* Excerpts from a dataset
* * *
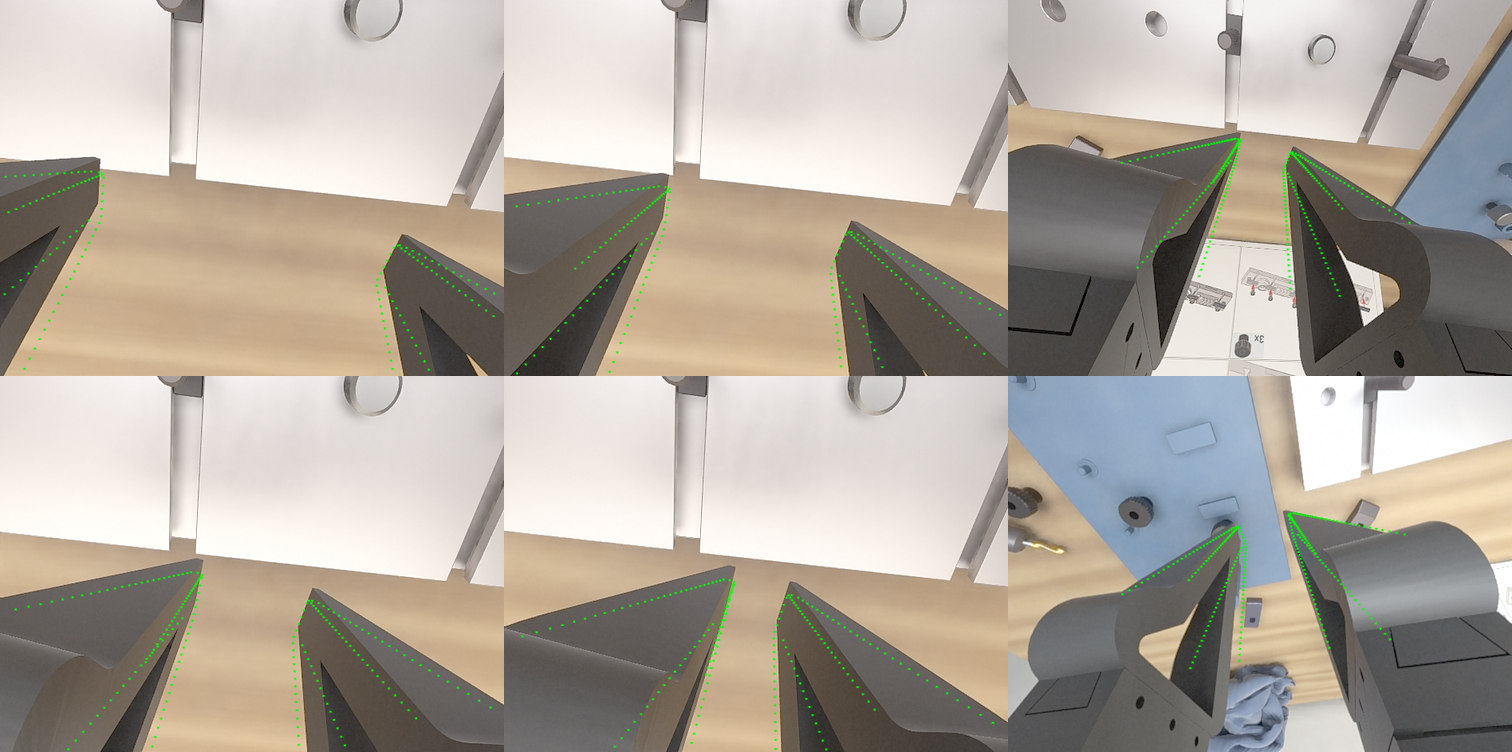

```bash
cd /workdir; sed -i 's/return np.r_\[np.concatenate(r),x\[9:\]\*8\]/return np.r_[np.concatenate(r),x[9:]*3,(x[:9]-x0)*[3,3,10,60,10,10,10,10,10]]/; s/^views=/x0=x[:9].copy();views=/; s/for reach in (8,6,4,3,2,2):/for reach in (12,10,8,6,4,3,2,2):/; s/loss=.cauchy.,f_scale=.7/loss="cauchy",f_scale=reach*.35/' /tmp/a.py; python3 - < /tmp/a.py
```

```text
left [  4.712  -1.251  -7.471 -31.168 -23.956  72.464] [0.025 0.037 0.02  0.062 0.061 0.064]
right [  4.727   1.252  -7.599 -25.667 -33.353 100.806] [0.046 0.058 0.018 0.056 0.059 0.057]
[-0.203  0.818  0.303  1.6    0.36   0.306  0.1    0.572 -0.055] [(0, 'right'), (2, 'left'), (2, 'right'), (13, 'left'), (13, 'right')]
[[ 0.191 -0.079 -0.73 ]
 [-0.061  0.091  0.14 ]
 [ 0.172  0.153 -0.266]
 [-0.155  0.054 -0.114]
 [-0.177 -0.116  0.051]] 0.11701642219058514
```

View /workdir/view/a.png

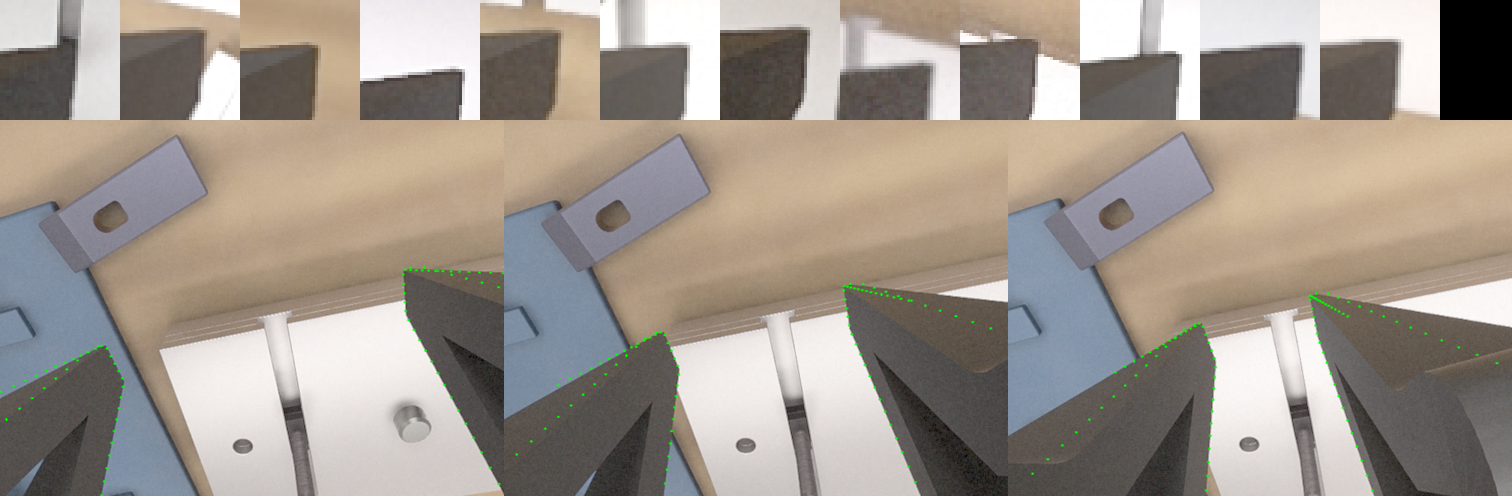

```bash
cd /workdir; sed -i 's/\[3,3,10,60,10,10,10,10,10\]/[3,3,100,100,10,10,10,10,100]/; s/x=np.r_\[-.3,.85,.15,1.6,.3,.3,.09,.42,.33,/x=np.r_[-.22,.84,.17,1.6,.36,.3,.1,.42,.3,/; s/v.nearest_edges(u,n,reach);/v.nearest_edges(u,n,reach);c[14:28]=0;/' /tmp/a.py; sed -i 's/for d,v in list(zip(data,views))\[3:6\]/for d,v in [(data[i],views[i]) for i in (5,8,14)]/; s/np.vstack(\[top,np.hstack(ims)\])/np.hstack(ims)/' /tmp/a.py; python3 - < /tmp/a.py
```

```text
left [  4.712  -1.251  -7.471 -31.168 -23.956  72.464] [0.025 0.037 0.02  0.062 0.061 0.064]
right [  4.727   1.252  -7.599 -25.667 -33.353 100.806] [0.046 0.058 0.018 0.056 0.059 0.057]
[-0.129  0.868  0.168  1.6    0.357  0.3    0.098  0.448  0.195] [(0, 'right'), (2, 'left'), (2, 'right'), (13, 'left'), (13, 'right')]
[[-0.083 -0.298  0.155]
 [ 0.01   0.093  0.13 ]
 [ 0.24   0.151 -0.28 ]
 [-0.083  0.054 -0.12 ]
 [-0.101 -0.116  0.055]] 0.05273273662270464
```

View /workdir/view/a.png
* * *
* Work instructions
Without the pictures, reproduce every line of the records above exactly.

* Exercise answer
```bash
cd /workdir; sed -i 's/return np.r_\[np.concatenate(r),x\[9:\]\*8\]/return np.r_[np.concatenate(r),x[9:]*3,(x[:9]-x0)*[3,3,10,60,10,10,10,10,10]]/; s/^views=/x0=x[:9].copy();views=/; s/for reach in (8,6,4,3,2,2):/for reach in (12,10,8,6,4,3,2,2):/; s/loss=.cauchy.,f_scale=.7/loss="cauchy",f_scale=reach*.35/' /tmp/a.py; python3 - < /tmp/a.py
```

```text
left [  4.712  -1.251  -7.471 -31.168 -23.956  72.464] [0.025 0.037 0.02  0.062 0.061 0.064]
right [  4.727   1.252  -7.599 -25.667 -33.353 100.806] [0.046 0.058 0.018 0.056 0.059 0.057]
[-0.203  0.818  0.303  1.6    0.36   0.306  0.1    0.572 -0.055] [(0, 'right'), (2, 'left'), (2, 'right'), (13, 'left'), (13, 'right')]
[[ 0.191 -0.079 -0.73 ]
 [-0.061  0.091  0.14 ]
 [ 0.172  0.153 -0.266]
 [-0.155  0.054 -0.114]
 [-0.177 -0.116  0.051]] 0.11701642219058514
```

View /workdir/view/a.png


```bash
cd /workdir; sed -i 's/\[3,3,10,60,10,10,10,10,10\]/[3,3,100,100,10,10,10,10,100]/; s/x=np.r_\[-.3,.85,.15,1.6,.3,.3,.09,.42,.33,/x=np.r_[-.22,.84,.17,1.6,.36,.3,.1,.42,.3,/; s/v.nearest_edges(u,n,reach);/v.nearest_edges(u,n,reach);c[14:28]=0;/' /tmp/a.py; sed -i 's/for d,v in list(zip(data,views))\[3:6\]/for d,v in [(data[i],views[i]) for i in (5,8,14)]/; s/np.vstack(\[top,np.hstack(ims)\])/np.hstack(ims)/' /tmp/a.py; python3 - < /tmp/a.py
```

```text
left [  4.712  -1.251  -7.471 -31.168 -23.956  72.464] [0.025 0.037 0.02  0.062 0.061 0.064]
right [  4.727   1.252  -7.599 -25.667 -33.353 100.806] [0.046 0.058 0.018 0.056 0.059 0.057]
[-0.129  0.868  0.168  1.6    0.357  0.3    0.098  0.448  0.195] [(0, 'right'), (2, 'left'), (2, 'right'), (13, 'left'), (13, 'right')]
[[-0.083 -0.298  0.155]
 [ 0.01   0.093  0.13 ]
 [ 0.24   0.151 -0.28 ]
 [-0.083  0.054 -0.12 ]
 [-0.101 -0.116  0.055]] 0.05273273662270464
```

View /workdir/view/a.png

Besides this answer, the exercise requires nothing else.